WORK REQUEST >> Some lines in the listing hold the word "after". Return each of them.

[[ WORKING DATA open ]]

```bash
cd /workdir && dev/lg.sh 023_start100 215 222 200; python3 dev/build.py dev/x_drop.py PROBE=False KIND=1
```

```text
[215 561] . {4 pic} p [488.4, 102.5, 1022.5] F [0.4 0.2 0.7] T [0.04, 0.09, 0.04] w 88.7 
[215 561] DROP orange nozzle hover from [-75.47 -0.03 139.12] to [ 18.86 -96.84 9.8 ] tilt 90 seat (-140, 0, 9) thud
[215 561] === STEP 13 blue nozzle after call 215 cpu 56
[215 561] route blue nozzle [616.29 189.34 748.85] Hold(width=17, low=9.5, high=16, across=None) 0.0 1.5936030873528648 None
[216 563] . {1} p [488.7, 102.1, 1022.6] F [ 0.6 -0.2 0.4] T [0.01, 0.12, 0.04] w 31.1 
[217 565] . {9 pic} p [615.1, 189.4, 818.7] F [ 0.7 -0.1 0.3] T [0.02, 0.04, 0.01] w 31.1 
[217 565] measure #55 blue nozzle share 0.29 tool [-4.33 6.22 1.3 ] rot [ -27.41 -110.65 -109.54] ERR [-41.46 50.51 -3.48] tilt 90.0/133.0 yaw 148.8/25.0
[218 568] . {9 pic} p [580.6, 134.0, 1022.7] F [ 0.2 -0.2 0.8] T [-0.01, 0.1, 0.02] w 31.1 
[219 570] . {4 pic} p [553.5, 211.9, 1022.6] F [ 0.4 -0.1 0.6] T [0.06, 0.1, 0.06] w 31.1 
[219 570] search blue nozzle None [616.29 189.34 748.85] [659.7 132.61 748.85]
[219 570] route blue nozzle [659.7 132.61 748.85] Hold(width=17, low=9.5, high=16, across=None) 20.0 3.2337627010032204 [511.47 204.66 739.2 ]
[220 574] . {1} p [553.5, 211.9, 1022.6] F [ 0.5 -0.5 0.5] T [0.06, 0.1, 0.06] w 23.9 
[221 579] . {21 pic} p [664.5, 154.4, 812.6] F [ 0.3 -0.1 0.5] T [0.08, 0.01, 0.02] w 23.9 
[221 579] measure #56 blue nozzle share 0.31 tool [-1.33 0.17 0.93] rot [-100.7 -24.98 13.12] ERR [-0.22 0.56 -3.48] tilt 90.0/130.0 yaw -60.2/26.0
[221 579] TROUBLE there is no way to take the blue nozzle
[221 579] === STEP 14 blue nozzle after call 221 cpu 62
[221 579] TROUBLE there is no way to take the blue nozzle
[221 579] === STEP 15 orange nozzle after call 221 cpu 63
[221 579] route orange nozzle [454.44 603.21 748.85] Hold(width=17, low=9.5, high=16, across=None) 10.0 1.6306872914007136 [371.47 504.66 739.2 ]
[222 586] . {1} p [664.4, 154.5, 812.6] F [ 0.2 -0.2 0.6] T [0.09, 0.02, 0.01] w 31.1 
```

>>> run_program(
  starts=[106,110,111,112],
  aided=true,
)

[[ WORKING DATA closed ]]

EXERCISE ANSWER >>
[215 561] === STEP 13 blue nozzle after call 215 cpu 56
[221 579] === STEP 14 blue nozzle after call 221 cpu 62
[221 579] === STEP 15 orange nozzle after call 221 cpu 63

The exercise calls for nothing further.